After she got into the scooter, Johnson fastened her safety harness when she didn’t do anything but fumble with it. Anxiously, he asked the fellow who’d helped her into the airlock, “She’s not throwing up, is she?”
“No,” the man answered, which relieved him: dealing with vomit in the scooter was the last thing he wanted to do.
He used his attitude jets to slide out of the airlock, then went back to the Lewis and Clark faster than he’d gone away. When he returned to the ship, Dr. Miriam Rosen was waiting at the inner airlock door to the shuttle bay. “Come on, Liz, let’s get you over to the X-ray machine,” she said. “We’ll see if we can figure out what’s going on in there.”
“All right.” Liz Brock sounded altogether indifferent. Maybe that was the codeine talking. Maybe, too, it was the pain talking.

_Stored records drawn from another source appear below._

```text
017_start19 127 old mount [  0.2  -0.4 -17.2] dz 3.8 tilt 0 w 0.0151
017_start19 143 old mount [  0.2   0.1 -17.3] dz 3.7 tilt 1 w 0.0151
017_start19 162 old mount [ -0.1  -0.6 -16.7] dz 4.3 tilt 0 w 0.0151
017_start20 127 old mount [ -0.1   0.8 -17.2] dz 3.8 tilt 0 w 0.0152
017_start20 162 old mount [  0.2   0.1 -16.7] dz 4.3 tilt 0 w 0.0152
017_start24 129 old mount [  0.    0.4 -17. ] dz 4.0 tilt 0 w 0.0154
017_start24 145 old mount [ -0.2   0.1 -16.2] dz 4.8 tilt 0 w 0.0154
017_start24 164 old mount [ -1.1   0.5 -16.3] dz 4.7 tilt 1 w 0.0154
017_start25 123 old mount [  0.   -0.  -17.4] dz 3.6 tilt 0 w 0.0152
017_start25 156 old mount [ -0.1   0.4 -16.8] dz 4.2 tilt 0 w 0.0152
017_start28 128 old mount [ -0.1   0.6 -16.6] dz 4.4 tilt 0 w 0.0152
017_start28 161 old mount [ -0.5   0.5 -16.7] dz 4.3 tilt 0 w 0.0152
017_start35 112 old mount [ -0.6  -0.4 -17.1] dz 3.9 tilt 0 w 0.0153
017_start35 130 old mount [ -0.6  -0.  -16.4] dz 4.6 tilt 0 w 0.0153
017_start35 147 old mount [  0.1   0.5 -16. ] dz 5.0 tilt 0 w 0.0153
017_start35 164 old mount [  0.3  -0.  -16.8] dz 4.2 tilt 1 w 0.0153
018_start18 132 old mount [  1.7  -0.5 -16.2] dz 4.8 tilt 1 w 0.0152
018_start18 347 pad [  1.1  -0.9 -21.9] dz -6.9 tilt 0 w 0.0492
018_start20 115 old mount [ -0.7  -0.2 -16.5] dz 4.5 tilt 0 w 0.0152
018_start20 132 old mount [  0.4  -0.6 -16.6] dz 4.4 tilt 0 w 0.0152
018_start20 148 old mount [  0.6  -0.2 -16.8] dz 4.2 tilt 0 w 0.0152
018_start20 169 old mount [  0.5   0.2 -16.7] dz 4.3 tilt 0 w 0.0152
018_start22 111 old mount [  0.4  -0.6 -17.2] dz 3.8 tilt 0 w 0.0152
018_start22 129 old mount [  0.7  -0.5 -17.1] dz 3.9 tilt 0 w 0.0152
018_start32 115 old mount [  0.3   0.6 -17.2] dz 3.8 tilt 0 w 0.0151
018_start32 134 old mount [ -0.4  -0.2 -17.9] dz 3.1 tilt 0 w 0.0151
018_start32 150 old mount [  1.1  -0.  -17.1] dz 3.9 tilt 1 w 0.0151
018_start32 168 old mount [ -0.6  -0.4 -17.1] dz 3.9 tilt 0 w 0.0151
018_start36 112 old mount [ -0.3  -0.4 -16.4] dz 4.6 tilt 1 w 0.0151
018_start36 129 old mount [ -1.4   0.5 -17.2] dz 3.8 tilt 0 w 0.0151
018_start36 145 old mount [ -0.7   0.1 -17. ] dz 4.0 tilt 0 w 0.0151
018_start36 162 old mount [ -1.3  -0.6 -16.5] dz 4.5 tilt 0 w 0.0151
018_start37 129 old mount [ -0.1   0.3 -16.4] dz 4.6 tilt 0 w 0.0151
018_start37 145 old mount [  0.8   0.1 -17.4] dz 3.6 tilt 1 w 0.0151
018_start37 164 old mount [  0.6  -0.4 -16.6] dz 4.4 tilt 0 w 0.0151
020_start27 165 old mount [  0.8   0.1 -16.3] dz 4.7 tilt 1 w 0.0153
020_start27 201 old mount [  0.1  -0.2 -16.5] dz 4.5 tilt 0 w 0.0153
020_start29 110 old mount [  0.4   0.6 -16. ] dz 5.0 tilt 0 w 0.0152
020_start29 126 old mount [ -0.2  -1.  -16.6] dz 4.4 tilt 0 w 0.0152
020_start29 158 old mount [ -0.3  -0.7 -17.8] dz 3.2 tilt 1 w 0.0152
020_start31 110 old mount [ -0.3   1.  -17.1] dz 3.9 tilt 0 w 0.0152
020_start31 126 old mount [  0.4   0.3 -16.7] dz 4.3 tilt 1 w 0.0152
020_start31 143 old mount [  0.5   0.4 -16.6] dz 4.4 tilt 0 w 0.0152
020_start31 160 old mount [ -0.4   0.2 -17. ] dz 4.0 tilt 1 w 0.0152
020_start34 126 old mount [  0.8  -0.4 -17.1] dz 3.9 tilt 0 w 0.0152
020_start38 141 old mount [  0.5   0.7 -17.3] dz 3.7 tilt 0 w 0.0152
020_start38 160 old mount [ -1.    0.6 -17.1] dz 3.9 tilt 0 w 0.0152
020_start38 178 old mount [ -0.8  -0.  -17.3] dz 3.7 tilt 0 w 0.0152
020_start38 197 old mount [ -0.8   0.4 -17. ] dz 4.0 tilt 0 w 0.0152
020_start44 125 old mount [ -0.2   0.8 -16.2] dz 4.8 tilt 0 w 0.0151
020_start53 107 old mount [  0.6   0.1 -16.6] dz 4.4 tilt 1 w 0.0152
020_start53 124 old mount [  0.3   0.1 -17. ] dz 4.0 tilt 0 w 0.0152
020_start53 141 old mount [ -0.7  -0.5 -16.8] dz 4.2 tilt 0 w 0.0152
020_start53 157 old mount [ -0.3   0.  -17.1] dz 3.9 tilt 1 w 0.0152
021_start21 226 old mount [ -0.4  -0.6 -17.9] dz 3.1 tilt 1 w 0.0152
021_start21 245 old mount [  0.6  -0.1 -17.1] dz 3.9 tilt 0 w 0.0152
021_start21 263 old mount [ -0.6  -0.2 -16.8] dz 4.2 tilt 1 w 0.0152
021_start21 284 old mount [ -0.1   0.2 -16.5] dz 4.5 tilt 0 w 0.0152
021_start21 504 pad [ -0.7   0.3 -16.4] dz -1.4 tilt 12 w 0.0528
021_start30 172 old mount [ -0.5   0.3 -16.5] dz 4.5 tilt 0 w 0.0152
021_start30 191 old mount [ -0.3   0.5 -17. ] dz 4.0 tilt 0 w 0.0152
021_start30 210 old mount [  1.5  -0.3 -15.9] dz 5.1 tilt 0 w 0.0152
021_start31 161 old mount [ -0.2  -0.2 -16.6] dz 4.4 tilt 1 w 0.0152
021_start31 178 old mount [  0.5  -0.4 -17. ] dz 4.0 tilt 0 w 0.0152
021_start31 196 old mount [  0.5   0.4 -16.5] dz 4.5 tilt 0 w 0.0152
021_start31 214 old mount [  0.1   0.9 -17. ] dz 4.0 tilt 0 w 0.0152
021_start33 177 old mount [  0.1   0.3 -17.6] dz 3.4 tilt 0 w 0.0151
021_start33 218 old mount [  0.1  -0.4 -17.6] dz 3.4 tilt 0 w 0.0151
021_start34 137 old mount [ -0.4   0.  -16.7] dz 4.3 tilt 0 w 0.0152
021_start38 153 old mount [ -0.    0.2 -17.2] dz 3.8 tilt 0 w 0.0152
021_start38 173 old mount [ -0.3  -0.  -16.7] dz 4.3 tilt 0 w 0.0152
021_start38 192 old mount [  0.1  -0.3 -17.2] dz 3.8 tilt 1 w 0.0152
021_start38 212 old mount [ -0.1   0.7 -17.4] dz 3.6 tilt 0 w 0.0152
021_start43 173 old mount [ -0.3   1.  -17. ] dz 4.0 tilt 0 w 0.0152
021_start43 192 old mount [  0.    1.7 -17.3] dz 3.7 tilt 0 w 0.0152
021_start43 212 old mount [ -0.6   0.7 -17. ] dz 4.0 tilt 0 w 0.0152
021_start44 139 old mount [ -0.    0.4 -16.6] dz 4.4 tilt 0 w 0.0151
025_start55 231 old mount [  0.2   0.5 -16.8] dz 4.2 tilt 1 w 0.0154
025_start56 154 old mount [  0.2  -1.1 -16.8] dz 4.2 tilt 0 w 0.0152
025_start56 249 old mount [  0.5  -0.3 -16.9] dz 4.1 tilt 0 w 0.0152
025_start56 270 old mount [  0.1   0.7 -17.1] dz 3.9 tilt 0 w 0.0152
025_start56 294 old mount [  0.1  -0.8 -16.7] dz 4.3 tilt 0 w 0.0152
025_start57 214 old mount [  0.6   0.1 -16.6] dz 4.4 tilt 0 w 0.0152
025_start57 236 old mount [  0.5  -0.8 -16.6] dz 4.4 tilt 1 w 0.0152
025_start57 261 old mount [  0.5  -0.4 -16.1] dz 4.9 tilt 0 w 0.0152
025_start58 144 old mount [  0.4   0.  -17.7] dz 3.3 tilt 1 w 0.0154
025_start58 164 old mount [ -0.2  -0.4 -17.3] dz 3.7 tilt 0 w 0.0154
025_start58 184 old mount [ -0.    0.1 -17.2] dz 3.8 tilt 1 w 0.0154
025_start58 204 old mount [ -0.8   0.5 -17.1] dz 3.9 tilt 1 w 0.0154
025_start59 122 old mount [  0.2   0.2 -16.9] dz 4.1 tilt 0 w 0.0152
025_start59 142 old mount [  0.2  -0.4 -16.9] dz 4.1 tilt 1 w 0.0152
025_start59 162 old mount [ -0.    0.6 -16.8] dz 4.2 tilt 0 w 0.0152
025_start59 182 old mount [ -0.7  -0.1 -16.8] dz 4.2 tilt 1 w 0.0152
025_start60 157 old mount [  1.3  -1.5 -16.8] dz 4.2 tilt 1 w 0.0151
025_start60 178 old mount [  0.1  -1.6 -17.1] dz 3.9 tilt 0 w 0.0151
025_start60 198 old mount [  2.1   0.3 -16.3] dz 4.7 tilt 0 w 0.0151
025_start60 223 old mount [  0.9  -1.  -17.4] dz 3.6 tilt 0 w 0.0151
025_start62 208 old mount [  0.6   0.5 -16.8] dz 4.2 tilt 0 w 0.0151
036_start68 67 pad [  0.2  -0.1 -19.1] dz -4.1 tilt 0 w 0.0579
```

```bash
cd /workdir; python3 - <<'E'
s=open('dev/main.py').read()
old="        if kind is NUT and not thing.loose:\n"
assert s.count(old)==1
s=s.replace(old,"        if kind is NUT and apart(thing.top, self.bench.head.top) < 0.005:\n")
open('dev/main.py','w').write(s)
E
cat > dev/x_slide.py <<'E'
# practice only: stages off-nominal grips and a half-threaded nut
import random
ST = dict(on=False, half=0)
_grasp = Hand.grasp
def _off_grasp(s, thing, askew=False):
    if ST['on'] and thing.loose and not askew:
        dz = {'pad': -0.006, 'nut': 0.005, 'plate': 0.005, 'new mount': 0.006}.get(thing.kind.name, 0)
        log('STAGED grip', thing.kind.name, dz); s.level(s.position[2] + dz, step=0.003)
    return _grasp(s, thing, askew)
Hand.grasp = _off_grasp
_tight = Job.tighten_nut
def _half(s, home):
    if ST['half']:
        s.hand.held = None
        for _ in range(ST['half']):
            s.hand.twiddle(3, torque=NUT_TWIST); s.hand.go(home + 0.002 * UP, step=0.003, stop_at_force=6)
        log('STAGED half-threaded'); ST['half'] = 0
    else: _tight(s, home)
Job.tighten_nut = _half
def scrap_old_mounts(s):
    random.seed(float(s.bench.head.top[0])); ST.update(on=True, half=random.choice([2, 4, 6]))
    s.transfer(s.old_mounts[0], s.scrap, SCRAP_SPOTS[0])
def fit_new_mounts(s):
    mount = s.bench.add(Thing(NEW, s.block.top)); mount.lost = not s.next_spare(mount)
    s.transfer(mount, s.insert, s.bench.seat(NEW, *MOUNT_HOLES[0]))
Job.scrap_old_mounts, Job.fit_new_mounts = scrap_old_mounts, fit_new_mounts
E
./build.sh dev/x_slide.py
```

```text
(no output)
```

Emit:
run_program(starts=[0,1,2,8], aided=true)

Johnson wanted to tag along to find out whatever he could, but didn’t have the nerve. He watched the doctor lead away the electrolysis expert. Before long, he’d get answers through the grapevine.
And he did. Things came out piecemeal, as they had a way of doing. It wasn’t appendicitis. He heard that pretty soon. He didn’t hear what it was for three or four days. “Liver cancer?” he exclaimed to Walter Stone, who told him. “What can they do about that?”